All of the islands, naturally, were also affected by the BP oil spill.
Louisianamoos: I have just learned this German word for Spanish moss (tillandsia
usneoides) from the German translation of The Awakening. It grows on trees in the South, in places where it is humid, and it
looks like long beards or witches’ or princesses’ hair blowing in the wind. It
makes landscapes look like fairylands, sometimes even “gothic.” Spanish moss used
to be used for upholstery and packaging, for mulching or for stuffing voodoo
dolls (cf. Wikipedia). Legends abound, and there are stories and songs about it.
It used to be important for the construction of Cajun homes, when it was used
for making bousillage (a mixture of Spanish moss and clay earth) as building material to fill
in the space between wooden posts for walls. The usage of bousillage in Louisiana has been documented since the early 1700s.

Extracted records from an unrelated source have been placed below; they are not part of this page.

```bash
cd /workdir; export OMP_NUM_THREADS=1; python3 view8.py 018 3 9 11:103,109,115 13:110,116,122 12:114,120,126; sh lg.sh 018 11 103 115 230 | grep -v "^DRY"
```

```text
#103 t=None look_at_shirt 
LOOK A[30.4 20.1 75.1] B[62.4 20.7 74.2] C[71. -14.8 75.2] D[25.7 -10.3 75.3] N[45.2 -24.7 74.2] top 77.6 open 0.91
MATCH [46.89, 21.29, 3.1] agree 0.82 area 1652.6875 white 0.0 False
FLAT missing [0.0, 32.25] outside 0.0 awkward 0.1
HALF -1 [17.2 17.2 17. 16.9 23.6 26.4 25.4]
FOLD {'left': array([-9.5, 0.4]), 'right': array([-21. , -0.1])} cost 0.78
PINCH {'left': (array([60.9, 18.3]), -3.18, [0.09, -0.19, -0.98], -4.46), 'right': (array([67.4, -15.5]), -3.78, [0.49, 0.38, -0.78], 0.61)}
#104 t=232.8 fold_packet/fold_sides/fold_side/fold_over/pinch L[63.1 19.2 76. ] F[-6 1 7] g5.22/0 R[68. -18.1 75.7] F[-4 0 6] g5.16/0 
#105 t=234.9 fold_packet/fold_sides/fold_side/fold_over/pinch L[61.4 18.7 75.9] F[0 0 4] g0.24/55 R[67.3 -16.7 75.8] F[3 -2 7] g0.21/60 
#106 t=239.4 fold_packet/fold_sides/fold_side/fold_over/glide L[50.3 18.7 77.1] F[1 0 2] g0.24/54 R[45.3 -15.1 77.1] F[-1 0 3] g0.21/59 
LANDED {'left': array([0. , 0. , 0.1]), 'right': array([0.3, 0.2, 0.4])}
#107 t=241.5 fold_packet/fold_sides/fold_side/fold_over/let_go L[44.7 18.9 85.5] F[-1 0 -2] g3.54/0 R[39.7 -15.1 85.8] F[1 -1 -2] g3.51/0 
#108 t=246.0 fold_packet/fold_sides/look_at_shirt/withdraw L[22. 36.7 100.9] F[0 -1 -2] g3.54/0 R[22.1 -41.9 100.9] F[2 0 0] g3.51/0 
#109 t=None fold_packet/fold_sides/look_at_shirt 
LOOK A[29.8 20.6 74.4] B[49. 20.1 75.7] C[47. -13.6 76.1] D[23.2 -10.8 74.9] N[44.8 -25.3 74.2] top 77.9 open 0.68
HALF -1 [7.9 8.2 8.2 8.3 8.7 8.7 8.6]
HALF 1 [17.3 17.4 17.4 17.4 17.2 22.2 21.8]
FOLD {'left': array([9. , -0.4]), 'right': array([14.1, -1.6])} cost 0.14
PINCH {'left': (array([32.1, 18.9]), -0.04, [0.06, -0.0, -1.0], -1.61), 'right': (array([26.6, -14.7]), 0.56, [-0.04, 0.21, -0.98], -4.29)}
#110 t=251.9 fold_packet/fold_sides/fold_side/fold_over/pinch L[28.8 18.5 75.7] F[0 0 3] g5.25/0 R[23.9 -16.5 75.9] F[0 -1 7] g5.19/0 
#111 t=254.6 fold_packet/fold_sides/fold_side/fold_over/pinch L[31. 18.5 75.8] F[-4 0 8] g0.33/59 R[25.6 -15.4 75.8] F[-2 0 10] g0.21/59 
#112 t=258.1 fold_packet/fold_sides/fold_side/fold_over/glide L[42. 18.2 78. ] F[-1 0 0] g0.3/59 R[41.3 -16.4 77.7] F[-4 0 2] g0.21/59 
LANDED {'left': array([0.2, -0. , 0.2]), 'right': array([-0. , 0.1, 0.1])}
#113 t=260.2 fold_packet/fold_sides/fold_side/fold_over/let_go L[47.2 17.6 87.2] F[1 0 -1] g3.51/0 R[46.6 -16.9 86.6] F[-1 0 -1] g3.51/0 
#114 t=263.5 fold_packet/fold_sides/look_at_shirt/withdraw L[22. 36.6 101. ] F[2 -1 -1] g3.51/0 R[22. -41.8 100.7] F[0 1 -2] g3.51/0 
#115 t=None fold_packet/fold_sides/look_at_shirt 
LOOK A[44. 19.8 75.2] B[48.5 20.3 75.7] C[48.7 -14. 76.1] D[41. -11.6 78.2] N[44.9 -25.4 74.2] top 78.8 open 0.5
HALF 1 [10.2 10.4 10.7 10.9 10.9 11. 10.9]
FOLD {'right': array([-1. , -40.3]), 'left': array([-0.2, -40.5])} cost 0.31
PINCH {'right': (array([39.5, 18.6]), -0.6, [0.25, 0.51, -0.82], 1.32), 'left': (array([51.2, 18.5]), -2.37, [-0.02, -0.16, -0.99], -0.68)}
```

Acadian: From the French acadien, today Cajun. Descendants of
French settlers from Acadia (the Canadian provinces Nova Scotia, New Brunswick,
Prince Edward Island), who were deported by the British between 1755 and 1763
and settled for the most part in French-speaking Louisiana, where they were
able to maintain their rural, fishing-based culture. The Cajun language has
seen a revival since the sixties, though Cajun culture (music, dances, food,
Mardi Gras) has stayed alive all along. Today some 5 percent of the population
still speaks French or Cajun French at home.
Creoles: Really the descendants of French or Spanish ancestors born in America,
such as Kate Chopin and her husband. Today the term Creole also designates the descendants of French-speaking blacks who came from
Haiti or other countries in the Caribbean, or were culturally French for other
reasons. Creoles with European roots often repudiate this usage of the term.
Kate
Chopin: Writer (1850-1904) from
St. Louis, Missouri, which was then mostly Creole, but where the German
influence has since come to dominate. In 1870 she married Oscar Chopin and
lived in New Orleans with him, but after his bankruptcy moved to Cloutierville,
Louisiana. She had six children. In 1882 her husband died, and two years later
she moved back to St. Louis, where she took up writing (mostly about Louisiana)
and hosted a literary salon. The Awakening caused an outcry, and Kate Chopin died without reaping her
much-deserved recognition. Her former home
and the museum in Cloutierville burned down a few years ago.